Abbandonò la mia mano, e ricadde sul cuscino.
"Io comprendeva bene di che si trattava. Se avessi potuto dubitare un solo minuto, mi sarebbe bastato, per comprenderlo, un colpo d’occhio gettato sul pallido viso, sulle forme stecchite della povera moglie.
"— Fareste meglio a celarvi in disparte, — dissi all’infelice. — Voi non potete fargli del bene; forse sarà più calmo, se non vi vede.
"Ella si pose in un punto da non esser vista.
"In capo a qualche secondo, egli aperse gli occhi e si guardò intorno ansiosamente, domandando:
"— Se n’è andata?
"— Sì, sì, — gli dissi, — non vi farà male.
"— Vi dirò di che si tratta, — riprese egli con voce rauca. — Ella mi fa male! V’è qualche cosa negli occhi di lei che mi empie il cuore di paura e mi rende pazzo. Tutta la notte passata i suoi occhioni fissi e il suo pallido viso mi sono stati d’innanzi. Io mi volgeva e lei pure. Quando mi svegliavo d’un tratto, ella era là, vicina al mio letto e mi guardava.
"Poi si avvicinò ancora di più ed aggiunse con voce bassa, e tremante:
"— Jem, ella è il mio spirito maligno; un demonio. Zitto! Io ne son certo. S’ella fosse una donna, da quanto tempo sarebbe morta! Nessuna donna avrebbe potuto sopportar quello che ha sopportato lei!
"Io fremetti pensando alla lunga serie di disprezzi e di crudeltà di cui un tal uomo doveva essere colpevole per conservarne tale idea. Non potetti rispondere. Quale speranza, quale consolazione dare ad un essere così abietto?
"Restai là più di due ore, durante le quali egli si volse cento volte da una parte e dall’altra, abbandonando le braccia a dritta e a manca, e mormorando esclamazioni di pena e d’impazienza. Alla fine cadde in quello stato d’abbandono imperfetto quando l’anima erra penosamente di posto in posto, da scena a scena, senz’aiuto della ragione ma senza poter liberarsi d’un vago sentimento delle sofferenze presenti. Giudicando allora che il suo male non si aggraverebbe lì per lì, lo lasciai, promettendo a sua moglie di tornare la sera seguente e di passar la notte presso di lui, se fosse stato necessario.

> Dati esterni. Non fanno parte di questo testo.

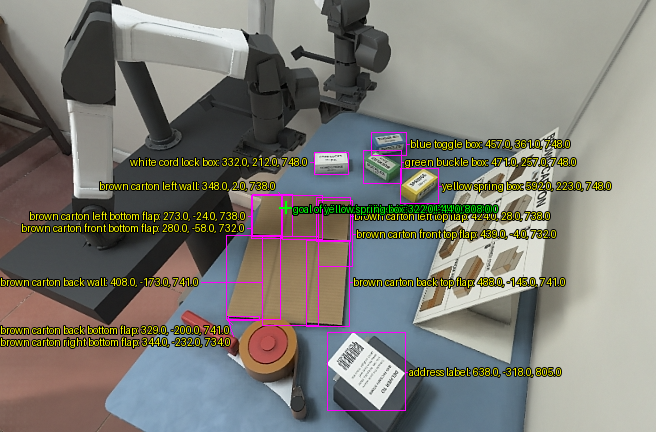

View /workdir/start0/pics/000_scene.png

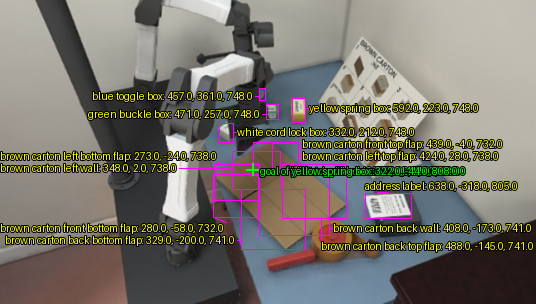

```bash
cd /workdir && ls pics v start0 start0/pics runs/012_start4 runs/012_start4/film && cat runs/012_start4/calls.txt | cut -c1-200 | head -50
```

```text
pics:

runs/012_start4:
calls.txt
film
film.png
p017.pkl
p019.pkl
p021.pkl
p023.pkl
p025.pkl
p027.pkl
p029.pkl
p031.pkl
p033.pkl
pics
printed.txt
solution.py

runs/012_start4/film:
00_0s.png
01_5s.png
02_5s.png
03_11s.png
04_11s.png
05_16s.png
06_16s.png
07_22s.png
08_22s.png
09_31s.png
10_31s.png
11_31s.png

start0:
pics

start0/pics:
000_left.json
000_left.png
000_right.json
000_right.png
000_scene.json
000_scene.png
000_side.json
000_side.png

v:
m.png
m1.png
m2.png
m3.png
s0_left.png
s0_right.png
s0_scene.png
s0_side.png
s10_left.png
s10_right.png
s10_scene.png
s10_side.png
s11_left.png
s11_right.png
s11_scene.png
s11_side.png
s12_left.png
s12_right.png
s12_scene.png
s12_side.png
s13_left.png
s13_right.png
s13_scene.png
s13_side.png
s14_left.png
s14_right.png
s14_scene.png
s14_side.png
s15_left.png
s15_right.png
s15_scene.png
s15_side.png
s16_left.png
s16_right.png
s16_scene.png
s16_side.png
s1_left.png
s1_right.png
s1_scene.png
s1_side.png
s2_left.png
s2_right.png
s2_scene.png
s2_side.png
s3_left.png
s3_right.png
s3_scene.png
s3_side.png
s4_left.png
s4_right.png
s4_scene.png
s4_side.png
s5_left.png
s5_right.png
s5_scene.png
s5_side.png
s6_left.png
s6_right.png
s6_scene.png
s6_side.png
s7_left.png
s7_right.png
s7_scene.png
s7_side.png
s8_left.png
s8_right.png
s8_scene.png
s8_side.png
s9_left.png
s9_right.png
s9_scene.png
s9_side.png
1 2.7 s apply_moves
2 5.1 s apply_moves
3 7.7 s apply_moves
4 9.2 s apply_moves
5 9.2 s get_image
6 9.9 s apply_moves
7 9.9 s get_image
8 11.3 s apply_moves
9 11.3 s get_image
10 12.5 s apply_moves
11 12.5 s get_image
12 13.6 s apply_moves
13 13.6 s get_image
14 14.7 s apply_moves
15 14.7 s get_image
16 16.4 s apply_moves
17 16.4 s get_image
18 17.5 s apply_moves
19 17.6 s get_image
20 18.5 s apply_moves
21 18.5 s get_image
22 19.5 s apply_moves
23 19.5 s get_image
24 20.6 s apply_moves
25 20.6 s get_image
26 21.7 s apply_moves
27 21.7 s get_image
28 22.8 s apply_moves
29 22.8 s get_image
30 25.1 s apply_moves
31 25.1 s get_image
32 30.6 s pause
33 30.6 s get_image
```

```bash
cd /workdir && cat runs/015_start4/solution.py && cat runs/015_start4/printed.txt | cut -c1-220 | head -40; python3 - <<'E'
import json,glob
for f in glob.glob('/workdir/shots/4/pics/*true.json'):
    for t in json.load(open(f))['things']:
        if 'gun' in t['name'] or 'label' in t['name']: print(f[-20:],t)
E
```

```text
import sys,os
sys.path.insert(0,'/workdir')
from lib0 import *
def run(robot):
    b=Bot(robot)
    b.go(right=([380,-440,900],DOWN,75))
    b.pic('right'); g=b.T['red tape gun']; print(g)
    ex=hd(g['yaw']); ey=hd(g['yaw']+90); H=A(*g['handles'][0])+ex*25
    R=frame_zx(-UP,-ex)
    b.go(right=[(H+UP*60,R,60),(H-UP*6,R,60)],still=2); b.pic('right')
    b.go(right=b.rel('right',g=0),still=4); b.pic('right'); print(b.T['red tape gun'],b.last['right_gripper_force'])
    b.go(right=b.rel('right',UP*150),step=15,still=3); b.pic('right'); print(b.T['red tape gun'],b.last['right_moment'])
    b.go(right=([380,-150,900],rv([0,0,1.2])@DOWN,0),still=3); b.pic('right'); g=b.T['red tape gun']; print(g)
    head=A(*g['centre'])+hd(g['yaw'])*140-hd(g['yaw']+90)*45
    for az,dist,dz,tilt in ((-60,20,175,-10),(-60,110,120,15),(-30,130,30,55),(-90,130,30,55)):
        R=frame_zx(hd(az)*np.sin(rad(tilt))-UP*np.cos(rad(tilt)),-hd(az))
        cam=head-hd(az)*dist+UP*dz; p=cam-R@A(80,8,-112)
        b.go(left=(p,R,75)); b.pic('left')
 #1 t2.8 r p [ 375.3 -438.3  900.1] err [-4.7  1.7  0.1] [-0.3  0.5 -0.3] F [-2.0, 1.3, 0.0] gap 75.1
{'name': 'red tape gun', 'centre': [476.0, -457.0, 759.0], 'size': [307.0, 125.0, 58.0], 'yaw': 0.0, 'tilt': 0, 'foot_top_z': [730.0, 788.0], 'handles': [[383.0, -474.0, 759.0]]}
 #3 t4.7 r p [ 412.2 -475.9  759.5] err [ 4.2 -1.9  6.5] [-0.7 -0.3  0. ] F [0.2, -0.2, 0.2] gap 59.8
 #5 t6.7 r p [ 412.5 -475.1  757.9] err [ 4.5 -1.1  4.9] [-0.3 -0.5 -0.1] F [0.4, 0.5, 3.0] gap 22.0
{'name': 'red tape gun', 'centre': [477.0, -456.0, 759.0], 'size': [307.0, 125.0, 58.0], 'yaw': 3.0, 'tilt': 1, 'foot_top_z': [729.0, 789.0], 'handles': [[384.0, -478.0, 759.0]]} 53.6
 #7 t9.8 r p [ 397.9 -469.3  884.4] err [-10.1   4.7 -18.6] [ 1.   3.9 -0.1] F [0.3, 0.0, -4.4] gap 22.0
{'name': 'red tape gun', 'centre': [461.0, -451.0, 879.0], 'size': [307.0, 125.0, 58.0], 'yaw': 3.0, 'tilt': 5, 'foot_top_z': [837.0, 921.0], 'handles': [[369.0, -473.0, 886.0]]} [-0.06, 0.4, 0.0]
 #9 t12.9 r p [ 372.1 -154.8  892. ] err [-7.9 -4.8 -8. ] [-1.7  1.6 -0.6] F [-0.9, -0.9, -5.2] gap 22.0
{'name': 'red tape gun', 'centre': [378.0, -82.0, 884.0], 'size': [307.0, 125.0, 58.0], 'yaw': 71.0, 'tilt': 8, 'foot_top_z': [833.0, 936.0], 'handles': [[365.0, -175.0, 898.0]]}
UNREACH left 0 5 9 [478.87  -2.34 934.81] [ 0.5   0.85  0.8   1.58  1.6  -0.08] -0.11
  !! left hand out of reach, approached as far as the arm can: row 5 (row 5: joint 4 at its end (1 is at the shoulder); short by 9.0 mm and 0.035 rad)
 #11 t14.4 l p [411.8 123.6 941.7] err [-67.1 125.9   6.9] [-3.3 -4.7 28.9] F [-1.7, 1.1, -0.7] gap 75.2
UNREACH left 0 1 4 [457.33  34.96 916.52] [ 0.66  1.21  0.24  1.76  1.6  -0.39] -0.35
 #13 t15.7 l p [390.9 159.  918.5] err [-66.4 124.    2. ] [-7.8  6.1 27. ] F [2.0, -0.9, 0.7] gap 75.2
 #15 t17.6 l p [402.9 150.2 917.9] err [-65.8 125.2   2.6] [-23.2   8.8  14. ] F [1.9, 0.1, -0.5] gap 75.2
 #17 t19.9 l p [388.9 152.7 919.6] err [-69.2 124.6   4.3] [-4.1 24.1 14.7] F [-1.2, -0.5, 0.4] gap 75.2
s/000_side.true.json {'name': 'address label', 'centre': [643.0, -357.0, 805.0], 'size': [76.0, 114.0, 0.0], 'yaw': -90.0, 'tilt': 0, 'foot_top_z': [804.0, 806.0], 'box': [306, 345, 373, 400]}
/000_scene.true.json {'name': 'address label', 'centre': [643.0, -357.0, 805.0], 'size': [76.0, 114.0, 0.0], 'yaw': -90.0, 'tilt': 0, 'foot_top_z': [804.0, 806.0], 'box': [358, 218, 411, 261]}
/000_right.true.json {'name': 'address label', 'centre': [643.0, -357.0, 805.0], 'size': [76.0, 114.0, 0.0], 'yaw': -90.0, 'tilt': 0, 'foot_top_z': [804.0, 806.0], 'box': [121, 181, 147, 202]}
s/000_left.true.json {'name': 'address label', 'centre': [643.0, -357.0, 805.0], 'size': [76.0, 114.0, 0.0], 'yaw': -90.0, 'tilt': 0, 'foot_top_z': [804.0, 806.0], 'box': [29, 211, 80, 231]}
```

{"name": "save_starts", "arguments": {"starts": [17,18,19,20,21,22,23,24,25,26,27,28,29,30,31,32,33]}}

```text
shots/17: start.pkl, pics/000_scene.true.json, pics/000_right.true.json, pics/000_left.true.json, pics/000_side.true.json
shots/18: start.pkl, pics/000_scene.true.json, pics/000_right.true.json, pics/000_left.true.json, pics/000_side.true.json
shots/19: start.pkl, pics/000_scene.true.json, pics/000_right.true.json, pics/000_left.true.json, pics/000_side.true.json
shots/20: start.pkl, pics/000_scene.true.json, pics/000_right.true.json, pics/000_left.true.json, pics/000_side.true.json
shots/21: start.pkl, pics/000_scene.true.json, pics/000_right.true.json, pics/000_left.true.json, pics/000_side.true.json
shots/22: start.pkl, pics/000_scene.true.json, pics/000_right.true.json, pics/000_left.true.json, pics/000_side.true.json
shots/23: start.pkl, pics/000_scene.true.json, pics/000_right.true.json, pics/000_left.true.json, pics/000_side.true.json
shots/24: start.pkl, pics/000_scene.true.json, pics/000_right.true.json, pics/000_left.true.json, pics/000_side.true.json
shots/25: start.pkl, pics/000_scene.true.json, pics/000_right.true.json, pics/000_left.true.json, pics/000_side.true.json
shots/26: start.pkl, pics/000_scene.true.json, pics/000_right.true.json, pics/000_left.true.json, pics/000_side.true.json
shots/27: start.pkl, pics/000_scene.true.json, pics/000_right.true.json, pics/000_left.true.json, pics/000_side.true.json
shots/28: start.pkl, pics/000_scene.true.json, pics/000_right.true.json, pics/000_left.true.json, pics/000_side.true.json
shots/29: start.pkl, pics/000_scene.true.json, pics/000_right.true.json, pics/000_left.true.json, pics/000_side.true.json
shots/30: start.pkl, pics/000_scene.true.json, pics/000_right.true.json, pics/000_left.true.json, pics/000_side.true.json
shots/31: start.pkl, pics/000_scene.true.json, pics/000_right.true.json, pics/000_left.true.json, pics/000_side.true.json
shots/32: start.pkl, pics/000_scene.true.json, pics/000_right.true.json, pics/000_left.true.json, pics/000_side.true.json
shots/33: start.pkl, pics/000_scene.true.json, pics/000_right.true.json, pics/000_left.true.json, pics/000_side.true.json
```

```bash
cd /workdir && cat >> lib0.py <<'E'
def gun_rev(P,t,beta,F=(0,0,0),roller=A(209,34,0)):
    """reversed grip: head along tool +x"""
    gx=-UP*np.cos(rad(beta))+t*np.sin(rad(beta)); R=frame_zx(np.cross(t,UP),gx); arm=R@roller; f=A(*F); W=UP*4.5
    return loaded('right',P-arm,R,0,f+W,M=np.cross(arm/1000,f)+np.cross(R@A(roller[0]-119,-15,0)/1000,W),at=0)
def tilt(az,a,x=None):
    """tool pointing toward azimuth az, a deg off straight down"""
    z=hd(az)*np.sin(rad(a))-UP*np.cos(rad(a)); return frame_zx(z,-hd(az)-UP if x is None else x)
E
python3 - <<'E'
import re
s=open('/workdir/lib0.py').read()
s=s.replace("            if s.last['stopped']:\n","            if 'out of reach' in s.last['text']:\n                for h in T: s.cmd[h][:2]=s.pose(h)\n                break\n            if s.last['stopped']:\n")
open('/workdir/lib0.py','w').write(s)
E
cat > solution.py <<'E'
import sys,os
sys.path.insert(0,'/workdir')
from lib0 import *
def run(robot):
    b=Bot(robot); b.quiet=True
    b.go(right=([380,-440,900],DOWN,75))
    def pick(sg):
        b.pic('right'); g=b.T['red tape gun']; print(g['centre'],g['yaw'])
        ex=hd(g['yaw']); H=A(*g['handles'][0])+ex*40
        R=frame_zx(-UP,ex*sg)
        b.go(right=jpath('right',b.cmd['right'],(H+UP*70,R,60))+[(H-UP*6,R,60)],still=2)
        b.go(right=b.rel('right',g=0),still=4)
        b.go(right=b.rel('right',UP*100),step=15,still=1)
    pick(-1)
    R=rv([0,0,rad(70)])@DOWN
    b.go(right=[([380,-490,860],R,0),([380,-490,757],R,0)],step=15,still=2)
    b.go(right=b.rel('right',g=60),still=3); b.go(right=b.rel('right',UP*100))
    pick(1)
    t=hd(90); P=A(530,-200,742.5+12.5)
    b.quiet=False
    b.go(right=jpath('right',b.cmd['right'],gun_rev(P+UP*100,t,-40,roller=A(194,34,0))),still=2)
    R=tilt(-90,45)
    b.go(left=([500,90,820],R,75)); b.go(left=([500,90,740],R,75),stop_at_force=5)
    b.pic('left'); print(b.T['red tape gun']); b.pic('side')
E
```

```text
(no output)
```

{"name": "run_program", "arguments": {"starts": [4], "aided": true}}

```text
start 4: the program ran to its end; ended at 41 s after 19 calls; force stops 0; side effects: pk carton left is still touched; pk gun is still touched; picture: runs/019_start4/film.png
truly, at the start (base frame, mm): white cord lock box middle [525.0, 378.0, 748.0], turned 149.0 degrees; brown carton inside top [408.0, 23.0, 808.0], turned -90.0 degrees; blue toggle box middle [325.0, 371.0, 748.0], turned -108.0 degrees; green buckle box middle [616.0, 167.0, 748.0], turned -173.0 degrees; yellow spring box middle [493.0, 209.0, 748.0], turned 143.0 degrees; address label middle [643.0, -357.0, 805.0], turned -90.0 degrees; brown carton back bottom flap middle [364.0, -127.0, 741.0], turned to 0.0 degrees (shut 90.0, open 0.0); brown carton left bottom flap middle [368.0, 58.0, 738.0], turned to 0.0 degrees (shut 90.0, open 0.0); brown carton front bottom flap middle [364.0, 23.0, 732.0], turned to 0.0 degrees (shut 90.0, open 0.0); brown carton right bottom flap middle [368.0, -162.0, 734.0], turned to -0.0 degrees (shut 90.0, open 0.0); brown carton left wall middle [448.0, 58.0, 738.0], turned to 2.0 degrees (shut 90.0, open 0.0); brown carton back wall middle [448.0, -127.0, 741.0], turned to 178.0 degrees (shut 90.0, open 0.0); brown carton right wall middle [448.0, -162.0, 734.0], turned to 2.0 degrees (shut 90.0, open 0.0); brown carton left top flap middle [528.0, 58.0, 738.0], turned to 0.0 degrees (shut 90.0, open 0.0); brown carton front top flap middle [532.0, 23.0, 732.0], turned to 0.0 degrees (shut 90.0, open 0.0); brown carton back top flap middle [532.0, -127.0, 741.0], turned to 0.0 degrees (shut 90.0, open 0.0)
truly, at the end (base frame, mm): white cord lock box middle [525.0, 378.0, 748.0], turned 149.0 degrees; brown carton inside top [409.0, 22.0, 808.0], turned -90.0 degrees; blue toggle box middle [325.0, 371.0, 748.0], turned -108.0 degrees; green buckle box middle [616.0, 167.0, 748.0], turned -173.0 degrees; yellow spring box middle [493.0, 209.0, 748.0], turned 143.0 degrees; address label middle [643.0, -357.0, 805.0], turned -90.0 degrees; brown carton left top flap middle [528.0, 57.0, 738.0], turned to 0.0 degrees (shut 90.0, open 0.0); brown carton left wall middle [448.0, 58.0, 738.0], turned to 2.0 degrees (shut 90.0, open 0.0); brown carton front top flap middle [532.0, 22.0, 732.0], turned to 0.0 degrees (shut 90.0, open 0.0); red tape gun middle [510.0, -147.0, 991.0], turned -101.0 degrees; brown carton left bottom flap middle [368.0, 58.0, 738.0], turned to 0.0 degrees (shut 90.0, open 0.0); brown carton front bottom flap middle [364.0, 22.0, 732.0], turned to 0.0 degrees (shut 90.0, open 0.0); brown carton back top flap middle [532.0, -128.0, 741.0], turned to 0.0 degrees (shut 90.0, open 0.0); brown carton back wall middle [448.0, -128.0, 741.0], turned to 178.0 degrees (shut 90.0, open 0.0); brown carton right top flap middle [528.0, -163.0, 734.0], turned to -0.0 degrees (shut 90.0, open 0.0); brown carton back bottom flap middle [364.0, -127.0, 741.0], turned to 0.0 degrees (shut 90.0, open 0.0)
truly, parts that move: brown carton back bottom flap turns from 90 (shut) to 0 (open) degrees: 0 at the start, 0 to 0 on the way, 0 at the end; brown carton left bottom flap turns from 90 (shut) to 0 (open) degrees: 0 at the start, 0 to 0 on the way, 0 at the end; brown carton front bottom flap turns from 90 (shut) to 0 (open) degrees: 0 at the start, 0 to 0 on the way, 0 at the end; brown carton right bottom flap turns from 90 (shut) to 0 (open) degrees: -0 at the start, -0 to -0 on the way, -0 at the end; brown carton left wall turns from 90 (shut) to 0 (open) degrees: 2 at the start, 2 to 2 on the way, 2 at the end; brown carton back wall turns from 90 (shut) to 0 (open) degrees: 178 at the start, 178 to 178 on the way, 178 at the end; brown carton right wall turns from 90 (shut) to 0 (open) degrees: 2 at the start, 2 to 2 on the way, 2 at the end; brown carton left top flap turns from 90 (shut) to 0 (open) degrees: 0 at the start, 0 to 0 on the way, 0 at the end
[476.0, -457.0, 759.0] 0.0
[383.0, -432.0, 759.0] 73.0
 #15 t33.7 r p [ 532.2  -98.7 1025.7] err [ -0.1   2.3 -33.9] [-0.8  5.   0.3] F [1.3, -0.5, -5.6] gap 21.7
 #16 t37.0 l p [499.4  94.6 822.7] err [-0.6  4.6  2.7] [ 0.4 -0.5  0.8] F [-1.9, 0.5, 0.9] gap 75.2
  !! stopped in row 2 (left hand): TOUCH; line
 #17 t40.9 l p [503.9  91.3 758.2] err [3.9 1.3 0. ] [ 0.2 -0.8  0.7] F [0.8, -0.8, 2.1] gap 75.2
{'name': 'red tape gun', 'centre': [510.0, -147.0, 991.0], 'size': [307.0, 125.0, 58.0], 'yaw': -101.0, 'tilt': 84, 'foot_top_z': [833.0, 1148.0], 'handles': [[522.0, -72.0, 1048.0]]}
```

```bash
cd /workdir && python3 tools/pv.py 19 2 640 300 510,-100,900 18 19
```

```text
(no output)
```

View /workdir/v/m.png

"Tenni la promessa. Le ventiquattr’ore trascorse avevano prodotto in lui uno spaventevole cambiamento. Gli occhi, profondamente incavati, brillavano d’un lampo orribile; le labbra erano secche e screpolate; la pelle luccicava, arida e scottante; in fine si vedeva su quel viso un’espressione d’ansietà feroce, che indicava ancor meglio il danno della malattia e che pareva non appartener più alla terra. La febbre lo divorava.
"Presi la seggiola su cui m’ero seduto la sera innanzi. Io sapeva ch’egli era moribondo: l’avevo inteso dal medico. Restai là delle lunghe ore di notte, tendendo l’orecchio a suoni capaci di commovere le anime più dure. Erano le fantasie misteriose dell’agonia.
"Vidi le sue scarne membra, che poche ore prima si contorcevano per divertire la gaia folla, contorcersi fra le torture d’una febbre ardente. Intesi il riso acuto del pagliaccio mischiarsi al rantolo del moribondo.
"Gli è ben commovente seguire il pensiero d’un infermo che si finge tra le scene ordinarie della vita, tra le sue occupazioni d’un giorno, mentre il suo corpo ora è steso senza forza e senza moto innanzi a’ vostri occhi. Ma questa impressione è cento volte più forte quando quelle occupazioni sono interamente opposte ad ogni idea grave e religiosa. Il teatro e la taverna erano i principali mezzi da svagare quell’infelice. Nel delirio egli credeva di dover recitare una parte quella notte stessa, ch’era tardi e che doveva uscir di casa lì per lì.
" — Perchè lo rattenevano? Perchè gl’impedirebbero di partire? Avrebbe perduto il salario! Bisognava uscire! No, no! lo rattenevano!
"Nascondeva il viso fra le mani ardenti e gemeva sulla sua debolezza e sulla crudeltà de’ suoi persecutori, Dopo un momento, intonava un ritornello da baccanti.
"D’un tratto si levò sul letto, stese le membra di scheletro, e si atteggiò in una posa grottesca. Era sulla scena: recitava. — Un po’ di silenzio ancora, e mormorò un altro ritornello.
"Era giunto alla fine! Quanto era soffocante la sala! Egli era stato ammalato, molto ammalato; ma adesso si sentiva bene, era contento!
"— Riempite il bicchiere!... Chi me lo strappa dai denti?
"Era lo stesso persecutore che l’inseguiva.
"Ricadde sul cuscino e gettò de’ sordi gemiti.
"Dopo un breve intervallo, si trovò errante in un labirinto inestricabile di camere oscure, le cui volte erano così basse che gli bisognava talora trascinarsi carponi per avanzare. Tutto era buio minaccioso; e da qualunque parte si voltasse, trovava pel cammino ostacoli spaventosi. Rettili immondi strisciavano intorno a lui; gli occhi luccicanti dardeggiavano fiamme in mezzo a tenebre palpabili che lo circondavano; le mura, a vôlte, l’aria stessa era avvelenata da insetti schifosi. D’improvviso le vôlte si espandono e diventano d’una grandezza maravigliosa; spettri orribili riddano da ogni parte, in mezzo ai quali egli vedeva apparire visi conosciuti, resi deformi da smorfie e contorsioni terribili. Que’ fantasmi s’impadronirono di lui: gli bruciarono le carni con ferri roventi; gli strinsero delle funi intorno alle tempie, sino a farne spicciar sangue, e lo costrinsero a dibattersi violentemente per isfuggire alla morte che l’invadeva.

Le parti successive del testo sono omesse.